Het gerechtshof Den Bosch heeft op 13 april beslist dat er geen aanspraak bestaat op de verdeling van de tijdens het huwelijk opgebouwde schadevrije jaren omdat deze niet in de huwelijkse gemeenschap vallen.
Partijen waren in gemeenschap van goederen met elkaar gehuwd. In de echtscheiding vordert de vrouw de verdeling van de schadevrije jaren (de no-claimkorting) die
zijn opgebouwd in de verzekering van de tot de ontbonden huwelijksgemeenschap
behorende auto. De verzekeraar had aan die verdeling haar medewerking onthouden en dus was het volgens de vrouw aan
partijen om die verdeling te effectueren. Daarmee claimde de vrouw een vordering op de man ter hoogte van het premievoordeel dat zij zou hebben genoten indien de
verzekeraar wel met de verdeling van de opgebouwde schadevrije jaren had
willen instemmen.
De man verweert zich met de stelling dat de autoverzekering op zijn naam staat.
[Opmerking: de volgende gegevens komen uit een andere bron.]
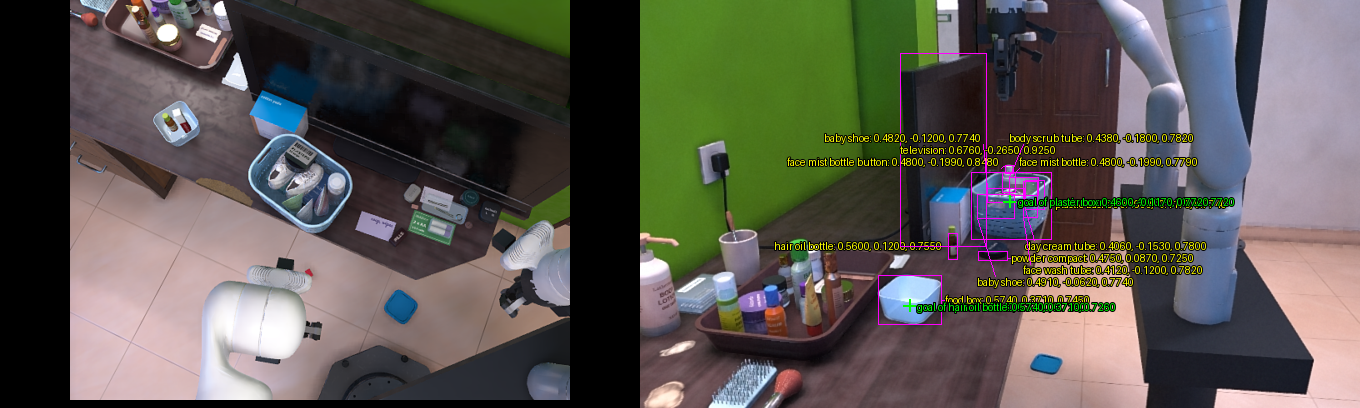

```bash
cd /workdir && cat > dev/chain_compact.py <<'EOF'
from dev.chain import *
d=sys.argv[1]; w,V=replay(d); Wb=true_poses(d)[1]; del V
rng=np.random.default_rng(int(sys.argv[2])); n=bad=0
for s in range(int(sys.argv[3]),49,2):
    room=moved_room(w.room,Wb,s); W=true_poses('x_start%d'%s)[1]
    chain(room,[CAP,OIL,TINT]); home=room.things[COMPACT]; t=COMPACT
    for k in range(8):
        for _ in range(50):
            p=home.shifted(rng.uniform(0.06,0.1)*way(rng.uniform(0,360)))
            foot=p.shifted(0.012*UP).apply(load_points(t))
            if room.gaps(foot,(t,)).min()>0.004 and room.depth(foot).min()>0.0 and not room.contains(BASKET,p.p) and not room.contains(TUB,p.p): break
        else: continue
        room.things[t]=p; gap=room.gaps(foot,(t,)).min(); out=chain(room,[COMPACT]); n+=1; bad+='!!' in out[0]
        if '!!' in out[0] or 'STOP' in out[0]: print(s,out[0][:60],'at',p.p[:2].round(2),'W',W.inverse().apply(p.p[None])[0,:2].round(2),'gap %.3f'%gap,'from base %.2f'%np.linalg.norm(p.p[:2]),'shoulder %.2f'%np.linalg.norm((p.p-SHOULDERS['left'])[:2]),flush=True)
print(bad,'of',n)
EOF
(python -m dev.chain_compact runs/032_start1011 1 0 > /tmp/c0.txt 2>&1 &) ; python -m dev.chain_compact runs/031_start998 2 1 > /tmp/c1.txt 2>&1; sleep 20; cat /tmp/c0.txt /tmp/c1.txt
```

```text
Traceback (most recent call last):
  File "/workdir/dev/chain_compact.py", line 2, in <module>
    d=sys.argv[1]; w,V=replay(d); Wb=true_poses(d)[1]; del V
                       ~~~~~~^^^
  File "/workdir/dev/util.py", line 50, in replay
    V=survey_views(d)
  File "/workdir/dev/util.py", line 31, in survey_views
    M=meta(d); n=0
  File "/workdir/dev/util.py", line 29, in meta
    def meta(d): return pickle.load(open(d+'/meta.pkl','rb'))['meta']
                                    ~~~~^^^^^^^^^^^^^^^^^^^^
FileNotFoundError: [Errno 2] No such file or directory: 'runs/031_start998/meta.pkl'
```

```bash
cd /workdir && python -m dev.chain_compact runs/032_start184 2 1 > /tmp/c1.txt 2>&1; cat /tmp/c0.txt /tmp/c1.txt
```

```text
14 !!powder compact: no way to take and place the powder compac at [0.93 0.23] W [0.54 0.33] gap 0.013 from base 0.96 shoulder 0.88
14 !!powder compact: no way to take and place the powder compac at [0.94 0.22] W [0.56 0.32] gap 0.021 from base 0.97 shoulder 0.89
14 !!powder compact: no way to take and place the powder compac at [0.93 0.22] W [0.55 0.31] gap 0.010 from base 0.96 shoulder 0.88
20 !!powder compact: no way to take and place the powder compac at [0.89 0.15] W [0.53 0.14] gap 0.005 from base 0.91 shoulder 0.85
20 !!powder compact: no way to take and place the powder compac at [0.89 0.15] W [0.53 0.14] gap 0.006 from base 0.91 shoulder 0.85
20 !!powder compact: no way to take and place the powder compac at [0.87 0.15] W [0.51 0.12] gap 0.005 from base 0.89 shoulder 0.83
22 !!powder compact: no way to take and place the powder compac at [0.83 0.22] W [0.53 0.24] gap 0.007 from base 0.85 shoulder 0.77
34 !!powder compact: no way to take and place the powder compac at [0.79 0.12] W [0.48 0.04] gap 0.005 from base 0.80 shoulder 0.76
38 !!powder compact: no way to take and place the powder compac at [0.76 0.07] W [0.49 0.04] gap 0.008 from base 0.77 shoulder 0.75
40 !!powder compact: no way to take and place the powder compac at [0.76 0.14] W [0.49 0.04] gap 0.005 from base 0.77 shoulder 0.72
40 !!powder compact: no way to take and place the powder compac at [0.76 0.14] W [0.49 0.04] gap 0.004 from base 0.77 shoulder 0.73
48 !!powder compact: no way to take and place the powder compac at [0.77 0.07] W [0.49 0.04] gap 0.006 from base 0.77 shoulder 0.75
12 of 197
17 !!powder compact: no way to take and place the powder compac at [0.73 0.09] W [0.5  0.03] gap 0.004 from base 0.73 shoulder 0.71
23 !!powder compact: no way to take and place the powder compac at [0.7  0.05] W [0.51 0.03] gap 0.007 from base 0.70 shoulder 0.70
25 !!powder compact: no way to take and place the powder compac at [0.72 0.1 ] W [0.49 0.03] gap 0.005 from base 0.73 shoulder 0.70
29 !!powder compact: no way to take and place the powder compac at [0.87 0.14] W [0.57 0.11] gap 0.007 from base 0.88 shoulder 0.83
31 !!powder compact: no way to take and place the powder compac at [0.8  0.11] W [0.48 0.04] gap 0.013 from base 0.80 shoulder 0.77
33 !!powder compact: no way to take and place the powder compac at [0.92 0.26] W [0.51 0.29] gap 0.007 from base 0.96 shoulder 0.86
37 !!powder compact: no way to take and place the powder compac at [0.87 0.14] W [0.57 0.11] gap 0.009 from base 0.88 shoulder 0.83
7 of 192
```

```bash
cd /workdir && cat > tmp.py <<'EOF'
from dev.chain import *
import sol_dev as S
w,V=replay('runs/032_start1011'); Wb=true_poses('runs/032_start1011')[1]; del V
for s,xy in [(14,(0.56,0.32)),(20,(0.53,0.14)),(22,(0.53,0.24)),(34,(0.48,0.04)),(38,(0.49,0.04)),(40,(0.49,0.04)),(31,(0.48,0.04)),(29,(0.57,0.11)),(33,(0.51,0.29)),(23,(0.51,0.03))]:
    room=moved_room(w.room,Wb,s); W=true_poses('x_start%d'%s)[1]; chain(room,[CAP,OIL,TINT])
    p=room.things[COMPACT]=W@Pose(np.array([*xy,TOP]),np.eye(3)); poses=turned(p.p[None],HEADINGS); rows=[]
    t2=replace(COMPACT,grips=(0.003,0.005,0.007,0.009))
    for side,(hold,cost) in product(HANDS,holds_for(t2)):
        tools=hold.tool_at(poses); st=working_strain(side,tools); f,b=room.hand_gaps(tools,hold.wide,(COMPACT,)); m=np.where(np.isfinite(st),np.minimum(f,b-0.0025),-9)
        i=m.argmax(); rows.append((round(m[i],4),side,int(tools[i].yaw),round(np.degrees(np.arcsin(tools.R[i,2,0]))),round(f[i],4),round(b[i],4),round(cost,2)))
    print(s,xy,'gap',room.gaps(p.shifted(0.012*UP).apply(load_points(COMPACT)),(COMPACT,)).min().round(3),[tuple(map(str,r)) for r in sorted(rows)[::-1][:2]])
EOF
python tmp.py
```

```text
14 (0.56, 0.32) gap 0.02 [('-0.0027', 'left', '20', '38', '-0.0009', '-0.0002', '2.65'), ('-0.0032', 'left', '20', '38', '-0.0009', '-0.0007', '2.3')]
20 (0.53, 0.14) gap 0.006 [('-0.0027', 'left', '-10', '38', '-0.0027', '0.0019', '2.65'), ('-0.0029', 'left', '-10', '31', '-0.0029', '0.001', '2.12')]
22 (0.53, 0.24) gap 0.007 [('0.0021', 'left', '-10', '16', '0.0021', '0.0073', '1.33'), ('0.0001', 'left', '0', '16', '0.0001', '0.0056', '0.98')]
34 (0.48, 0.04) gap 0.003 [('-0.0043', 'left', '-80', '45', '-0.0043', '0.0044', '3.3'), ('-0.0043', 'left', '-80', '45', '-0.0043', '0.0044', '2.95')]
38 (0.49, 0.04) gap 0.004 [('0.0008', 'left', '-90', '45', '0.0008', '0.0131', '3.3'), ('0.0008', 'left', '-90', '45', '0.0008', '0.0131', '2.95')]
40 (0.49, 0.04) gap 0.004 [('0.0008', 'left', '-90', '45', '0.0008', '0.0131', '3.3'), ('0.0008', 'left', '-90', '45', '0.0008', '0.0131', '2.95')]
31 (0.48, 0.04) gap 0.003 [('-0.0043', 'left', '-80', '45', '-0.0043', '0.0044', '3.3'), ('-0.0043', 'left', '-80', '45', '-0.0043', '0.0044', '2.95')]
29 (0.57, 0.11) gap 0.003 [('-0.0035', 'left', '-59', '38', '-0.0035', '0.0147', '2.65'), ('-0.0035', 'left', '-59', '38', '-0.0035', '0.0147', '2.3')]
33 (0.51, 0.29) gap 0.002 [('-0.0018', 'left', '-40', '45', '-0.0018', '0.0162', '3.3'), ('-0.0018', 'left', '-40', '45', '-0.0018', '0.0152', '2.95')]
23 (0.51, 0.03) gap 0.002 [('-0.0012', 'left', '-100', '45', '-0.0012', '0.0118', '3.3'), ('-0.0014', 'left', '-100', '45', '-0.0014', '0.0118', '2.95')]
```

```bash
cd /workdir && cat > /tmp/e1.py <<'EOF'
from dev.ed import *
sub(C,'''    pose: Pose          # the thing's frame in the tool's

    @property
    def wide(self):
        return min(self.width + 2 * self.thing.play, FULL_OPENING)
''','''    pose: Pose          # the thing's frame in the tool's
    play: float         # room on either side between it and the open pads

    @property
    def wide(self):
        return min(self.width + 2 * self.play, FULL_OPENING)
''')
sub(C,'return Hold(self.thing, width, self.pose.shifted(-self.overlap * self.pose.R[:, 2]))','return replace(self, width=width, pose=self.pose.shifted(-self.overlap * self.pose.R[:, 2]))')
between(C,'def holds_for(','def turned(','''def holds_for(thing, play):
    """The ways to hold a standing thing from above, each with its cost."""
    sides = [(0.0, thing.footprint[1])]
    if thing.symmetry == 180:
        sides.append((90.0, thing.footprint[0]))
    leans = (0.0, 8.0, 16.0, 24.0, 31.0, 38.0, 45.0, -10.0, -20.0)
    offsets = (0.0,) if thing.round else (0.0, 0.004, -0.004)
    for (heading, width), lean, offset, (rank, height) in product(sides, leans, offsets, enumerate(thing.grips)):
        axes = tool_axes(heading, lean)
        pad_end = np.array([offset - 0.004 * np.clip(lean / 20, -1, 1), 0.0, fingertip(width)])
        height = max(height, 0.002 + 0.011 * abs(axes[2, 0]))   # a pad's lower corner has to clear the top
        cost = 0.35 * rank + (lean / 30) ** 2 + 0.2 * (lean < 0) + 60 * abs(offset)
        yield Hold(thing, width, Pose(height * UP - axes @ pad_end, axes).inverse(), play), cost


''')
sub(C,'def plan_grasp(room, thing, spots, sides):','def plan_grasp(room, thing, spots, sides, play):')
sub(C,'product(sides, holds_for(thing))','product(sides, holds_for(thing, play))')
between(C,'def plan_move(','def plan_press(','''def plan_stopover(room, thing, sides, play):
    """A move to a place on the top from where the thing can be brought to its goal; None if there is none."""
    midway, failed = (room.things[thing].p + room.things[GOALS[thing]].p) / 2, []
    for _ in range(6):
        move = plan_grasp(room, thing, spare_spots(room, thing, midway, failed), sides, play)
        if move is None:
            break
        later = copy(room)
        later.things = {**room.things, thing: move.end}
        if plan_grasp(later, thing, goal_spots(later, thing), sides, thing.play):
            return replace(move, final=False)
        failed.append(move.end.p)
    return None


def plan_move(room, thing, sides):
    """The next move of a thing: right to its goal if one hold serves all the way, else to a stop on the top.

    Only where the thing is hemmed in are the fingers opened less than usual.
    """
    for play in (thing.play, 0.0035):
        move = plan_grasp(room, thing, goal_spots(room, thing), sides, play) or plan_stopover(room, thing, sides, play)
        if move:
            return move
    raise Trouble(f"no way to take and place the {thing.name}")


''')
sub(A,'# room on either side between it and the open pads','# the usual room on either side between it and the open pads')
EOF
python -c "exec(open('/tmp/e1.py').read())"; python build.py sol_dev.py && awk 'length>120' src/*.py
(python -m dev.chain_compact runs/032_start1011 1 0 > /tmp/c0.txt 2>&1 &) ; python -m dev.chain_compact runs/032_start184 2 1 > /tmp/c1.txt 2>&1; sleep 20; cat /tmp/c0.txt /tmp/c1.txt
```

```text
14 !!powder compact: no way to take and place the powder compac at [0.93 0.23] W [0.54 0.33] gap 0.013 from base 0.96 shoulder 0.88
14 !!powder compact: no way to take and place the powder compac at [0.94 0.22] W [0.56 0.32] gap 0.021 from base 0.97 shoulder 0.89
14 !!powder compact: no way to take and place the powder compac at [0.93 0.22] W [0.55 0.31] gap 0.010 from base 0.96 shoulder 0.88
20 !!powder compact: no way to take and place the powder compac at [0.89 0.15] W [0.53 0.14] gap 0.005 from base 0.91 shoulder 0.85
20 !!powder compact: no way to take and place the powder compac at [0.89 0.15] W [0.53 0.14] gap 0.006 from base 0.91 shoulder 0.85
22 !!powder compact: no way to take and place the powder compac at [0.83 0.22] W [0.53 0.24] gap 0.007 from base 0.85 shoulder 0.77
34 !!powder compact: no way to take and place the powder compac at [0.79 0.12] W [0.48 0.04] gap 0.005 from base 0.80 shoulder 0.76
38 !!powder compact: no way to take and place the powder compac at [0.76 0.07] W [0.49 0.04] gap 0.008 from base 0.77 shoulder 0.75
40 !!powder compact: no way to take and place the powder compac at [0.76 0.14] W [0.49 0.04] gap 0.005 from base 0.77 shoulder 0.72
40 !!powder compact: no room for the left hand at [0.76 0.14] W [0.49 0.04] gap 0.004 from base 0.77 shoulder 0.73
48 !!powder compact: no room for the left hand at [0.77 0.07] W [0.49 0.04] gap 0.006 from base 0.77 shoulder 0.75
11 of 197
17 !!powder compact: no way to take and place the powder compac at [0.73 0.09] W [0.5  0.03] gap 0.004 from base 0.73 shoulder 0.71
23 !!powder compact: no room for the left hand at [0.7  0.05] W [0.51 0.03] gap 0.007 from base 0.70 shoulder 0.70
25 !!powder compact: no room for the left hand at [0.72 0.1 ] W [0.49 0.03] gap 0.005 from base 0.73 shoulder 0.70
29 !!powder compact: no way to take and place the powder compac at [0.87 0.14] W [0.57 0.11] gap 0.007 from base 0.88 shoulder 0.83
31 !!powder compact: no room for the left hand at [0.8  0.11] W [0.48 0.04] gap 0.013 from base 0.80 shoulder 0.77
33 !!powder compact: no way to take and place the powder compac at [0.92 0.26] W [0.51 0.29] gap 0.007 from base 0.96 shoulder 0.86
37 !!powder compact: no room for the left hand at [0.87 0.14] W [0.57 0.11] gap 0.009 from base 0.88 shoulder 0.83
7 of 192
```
Híj heeft de
no-claimkorting opgebouwd en hij heeft zelf een belang bij het behouden van
die opbouw op het moment dat hij niet langer over een auto van de zaak kan
beschikken. De door de vrouw verzochte compensatie van misgelopen premievoordeel is
niet toewijsbaar, omdat het gaat om een persoonsgebonden voordeel, dat niet
voor verdeling in aanmerking komt, aldus de man.
In hoger beroep stelt het hof voorop dat de huwelijksgemeenschap wordt
gevormd door goederen en schulden van de echtgenoten (artikel 1:94 BW oud).
Teneinde te kunnen vaststellen of de no-claimkorting moet worden aangemerkt
als een goed, en of deze daarmee tot de huwelijksgemeenschap behoort, is
vereist dat die no-claimkorting een vermogensrecht is (artikel 3:1 jo. 3:6
BW). Volgens artikel 3:6 BW zijn vermogensrechten: rechten die, hetzij
afzonderlijk hetzij tezamen met een ander recht, overdraagbaar zijn, of er
toe strekken de rechthebbende stoffelijk voordeel te verschaffen, ofwel
verkregen zijn in ruil voor verstrekt of in het vooruitzicht gesteld
stoffelijk voordeel. Vast staat dat de no-claimkorting niet zelfstandig overdraagbaar is (omdat
daarvoor de medewerking van de verzekeraar nodig is) en niet los kan worden
gezien van de autoverzekering van de man. Het hof merkt de no-claimkorting daarom
aan als een persoonlijke korting van de man (in zijn hoedanigheid van
verzekeringnemer) op de door de verzekeraar geheven premie. Daarmee is geen
sprake van een vermogensrecht in de zin van artikel 3:6 BW, zodat het ook
geen deel kan uitmaken van de huwelijksgemeenschap van partijen en waardoor
verdeling hiervan niet mogelijk is. Het hof wijst de vordering af.